(Reuters) - In 2006, a year after hurricanes Katrina and Rita devastated New Orleans and the Gulf Coast, the U.S. government struck a deal to give states in the region a growing share of offshore drilling revenues to finance projects protecting them from future monster storms.
But revenues have fallen short of forecasts by half, leaving Louisiana with a gap in financing for a $50 billion (38 billion pounds) plan for projects to raise levees, build flood gates, widen evacuation routes and protect its eroding coastline.
The shortfall, which federal officials blame on low oil prices, has forced the state to put off critical projects as Louisiana’s congressional delegation pushes for another increase in its share of federal oil revenues.
The predicament shows how states hosting offshore drilling can get burned by the industry’s boom-and-bust cycles, providing a cautionary tale for other states as the Trump administration proposes to expand offshore drilling in the Atlantic, Pacific and Arctic oceans.
Louisiana’s underfinanced coastal projects also highlight the hefty cost of adapting to rising sea levels in a changing climate – a problem scientists blame on consumption of fossil fuels.
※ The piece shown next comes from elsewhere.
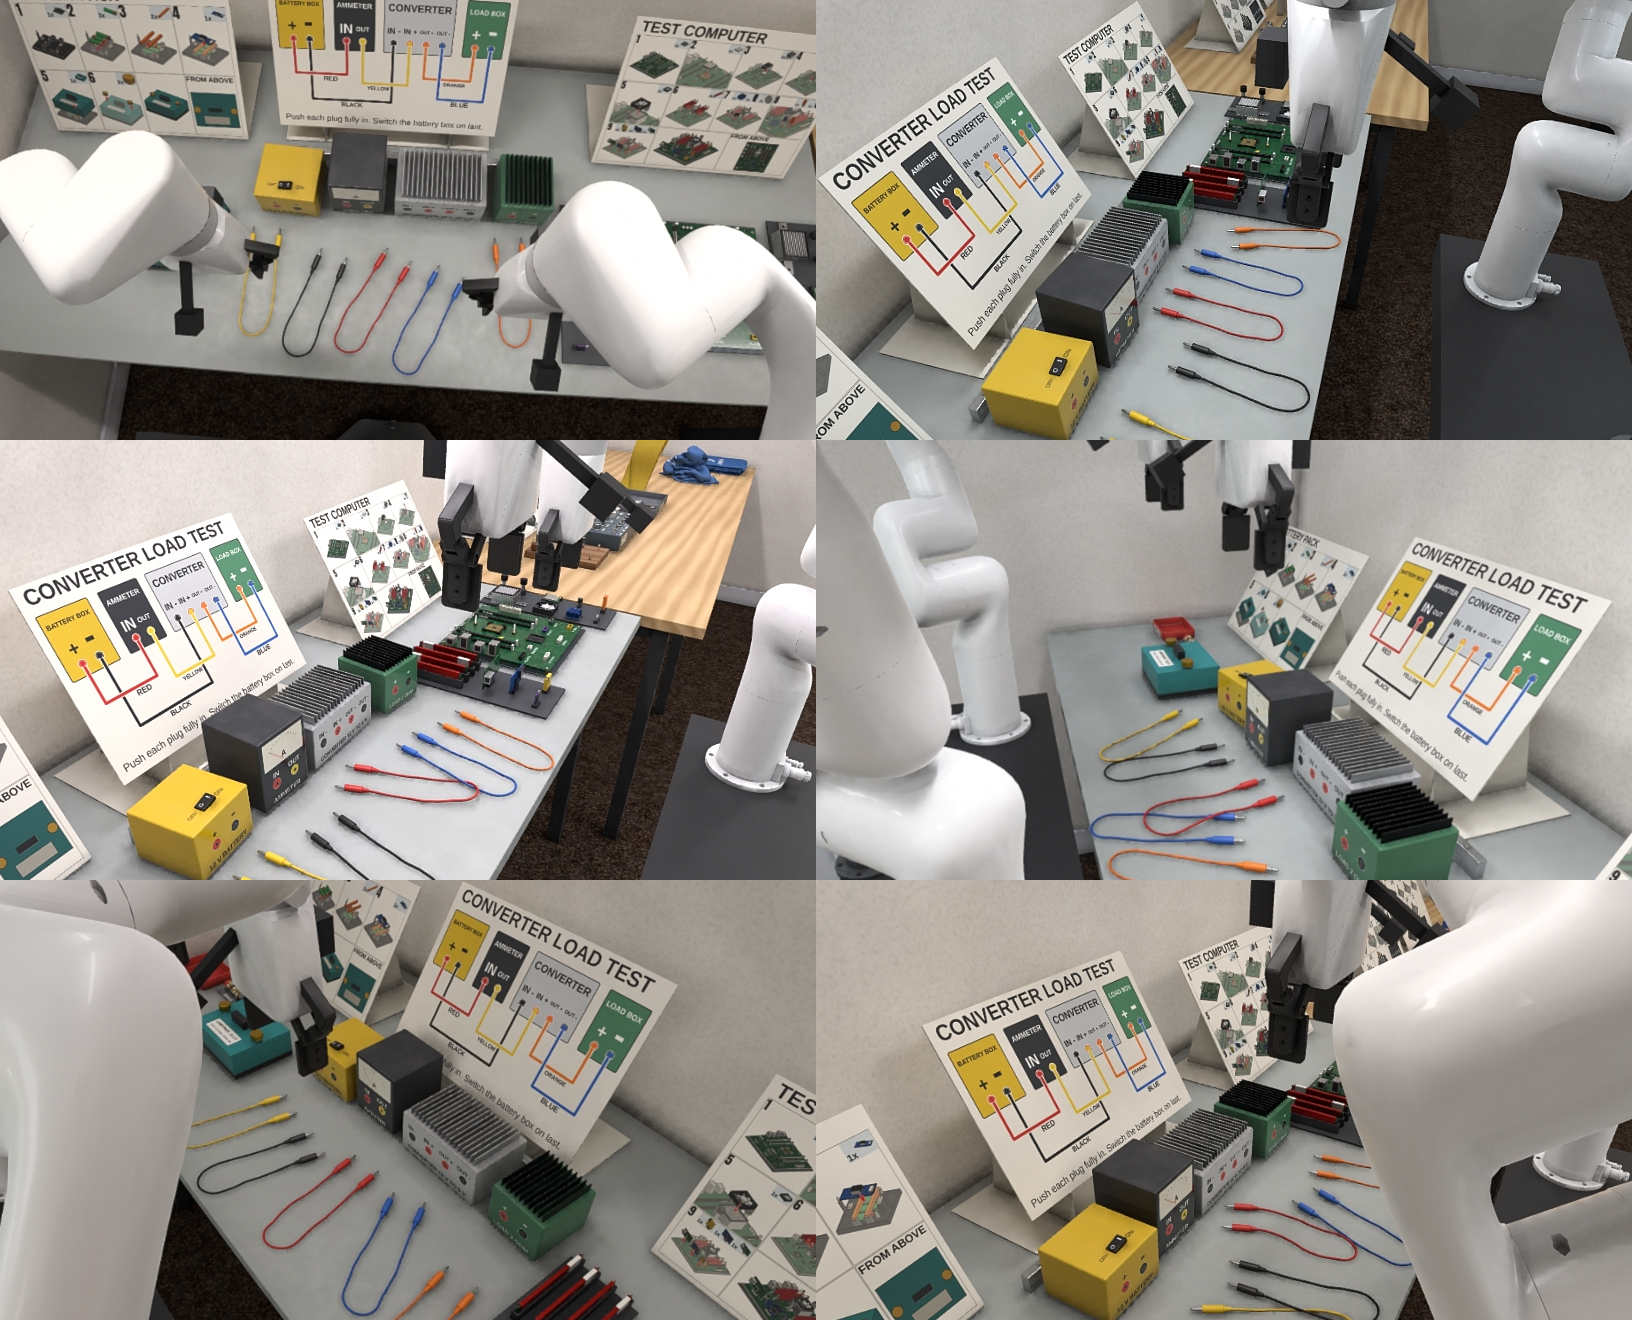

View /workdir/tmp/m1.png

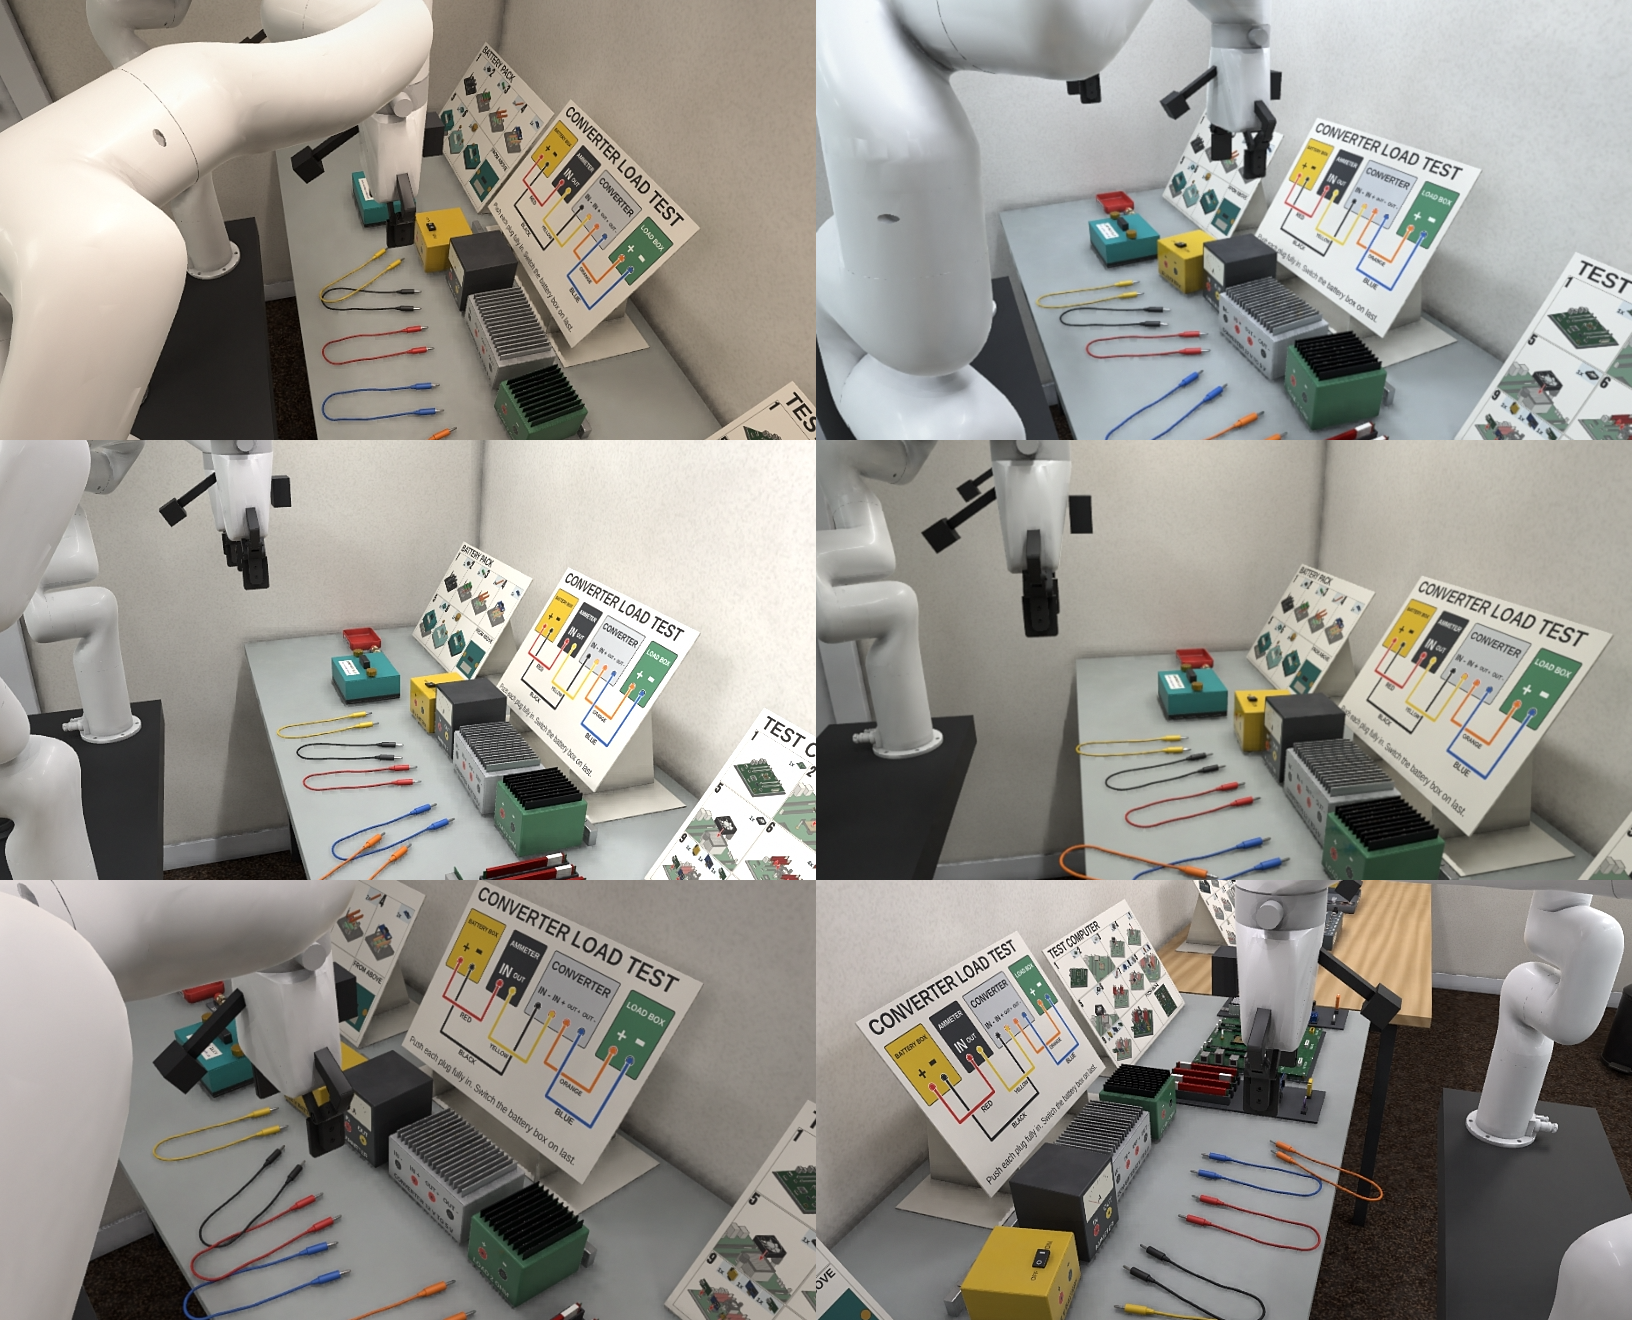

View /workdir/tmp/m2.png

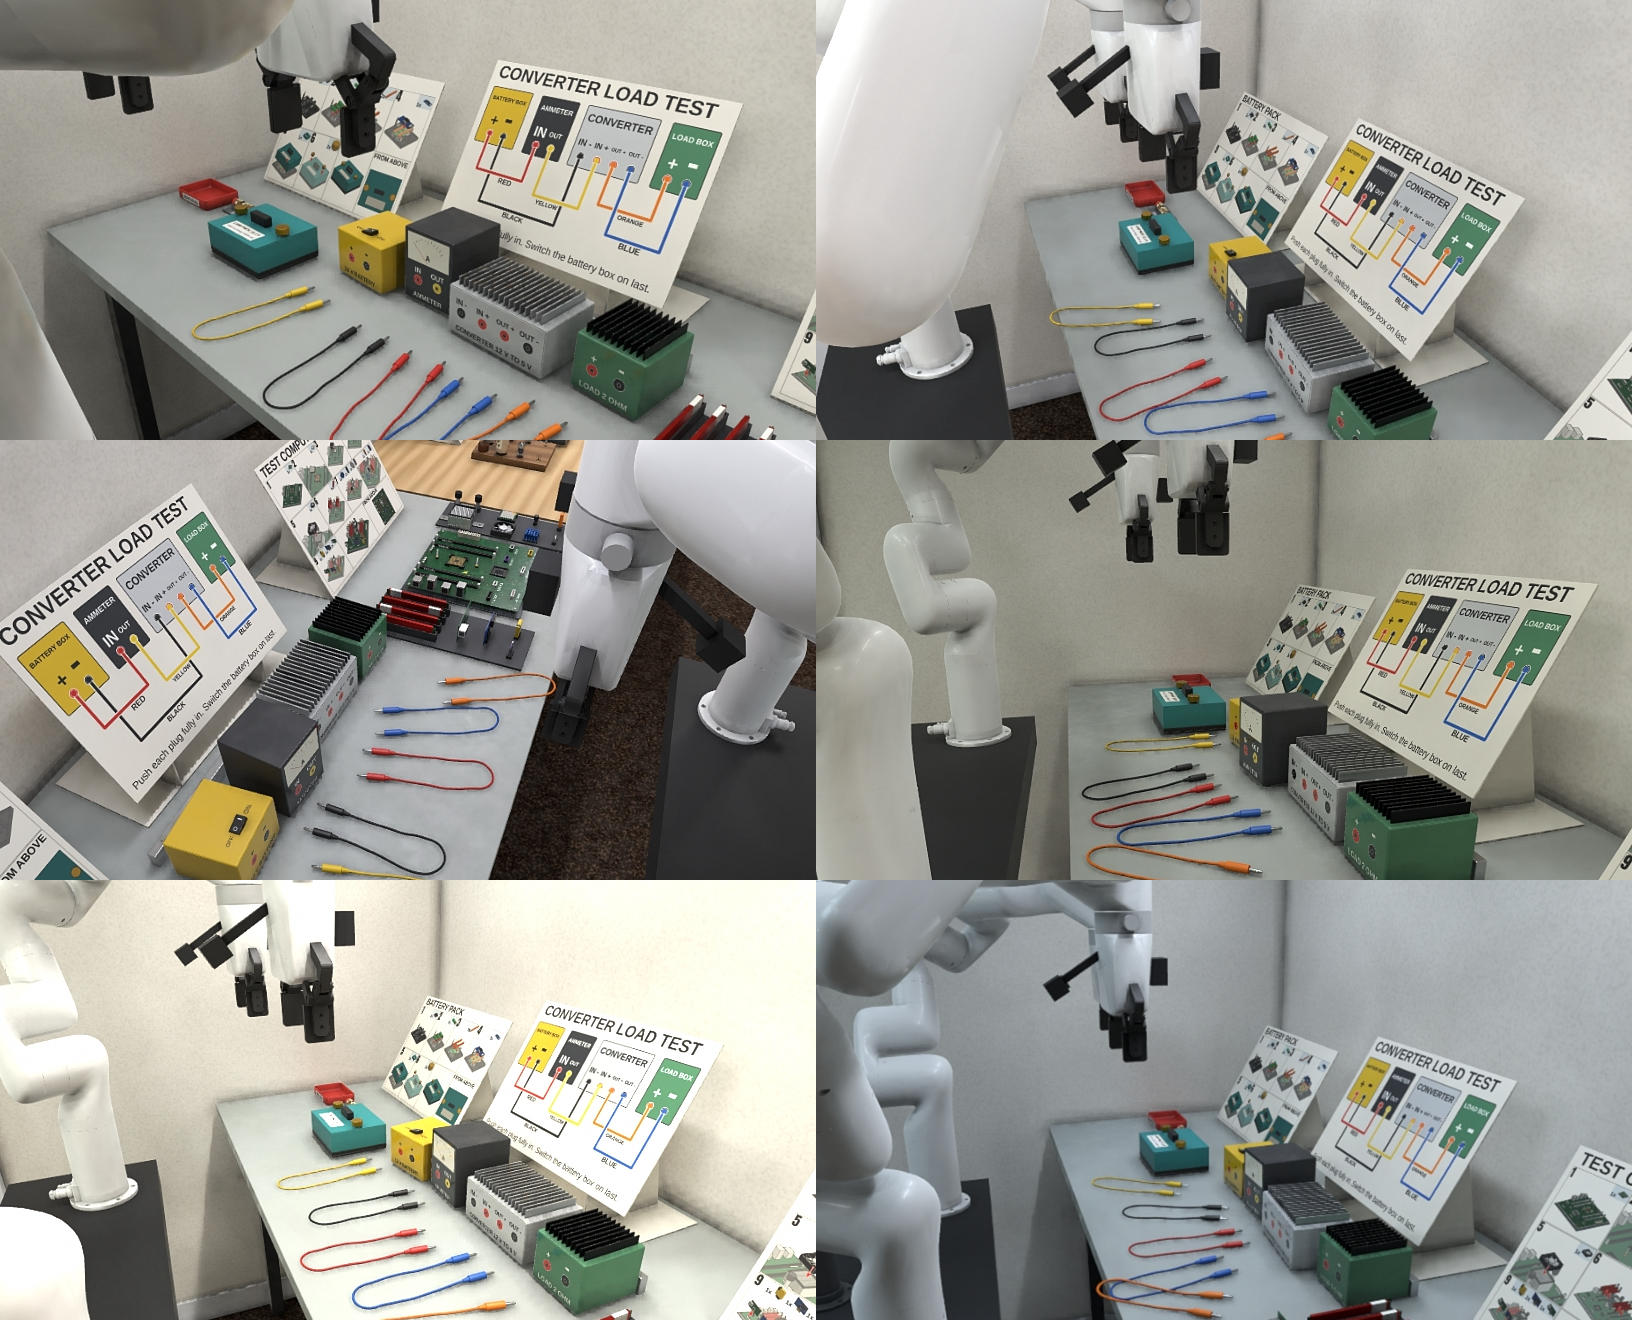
Several coastal states including Florida, Massachusetts, California, and Washington have urged the administration to leave them out of its drilling plans, arguing the environmental costs outweigh the promised jobs and income.
The stakes are particularly high for Louisiana, which has lost about 2,000 square miles of land over the last century because of Mississippi River levees that block silt from reaching its swamps, the oil industry’s carving of canals through the marshes, and sea level rise from climate change.
But other states and nations should take notice of Louisiana’s ordeal, said U.S. Representative Garret Graves, a Republican who managed the state’s coastal restoration efforts before joining Congress in 2014.
“What in Louisiana is a $50 or $70 billion problem, you are talking hundreds of billions and trillions of dollars around the United States and around the world,” he said.
President George W. Bush signed the Gulf of Mexico Energy Security Act (GOMESA) into law in December of 2006, providing storm-battered Louisiana, Texas, Mississippi and Alabama a 37.5 percent share of federal oil-and-gas royalties from offshore drilling.
Previously, Gulf Coast states got 27 percent of revenues from federal leases within three miles of their seaward boundaries.
The changes followed national outrage over the administration’s botched emergency response to catastrophic flooding from the systematic failure of the federally constructed levee system in New Orleans.
Six months earlier, the chief of the U.S. Army Corps of Engineers admitted the agency had “missed something” in engineering the system, which collapsed at water levels lower than they were designed to withstand.
For the first ten years, the changes applied to only a fraction of offshore leases. But after that, in larger payouts starting last year, it applied to all offshore leases off the coasts of these states.
In 2013, the Department of Interior told Alabama, Mississippi, Louisiana and Texas that, under the second phase, they would have at least $375 million to split between them annually through 2055.
But when the states’ first payment came in late last year, the payout totalled $188 million.
“That has a huge impact on our planning efforts,” said Chip Kline, chair of the state’s Coastal Protection and Restoration Authority, which oversees its 50-year, $50 billion coastal restoration plan.
Another GOMESA recipient, Alabama, has also felt the pinch. Its Republican governor, Kay Ivey, wrote a letter to then-Interior Secretary Ryan Zinke in March 2018 urging him to support states seeking more offshore revenues.
“Expanded and enhanced revenue sharing will allow states to more properly address the coastal impacts of offshore production,” she wrote.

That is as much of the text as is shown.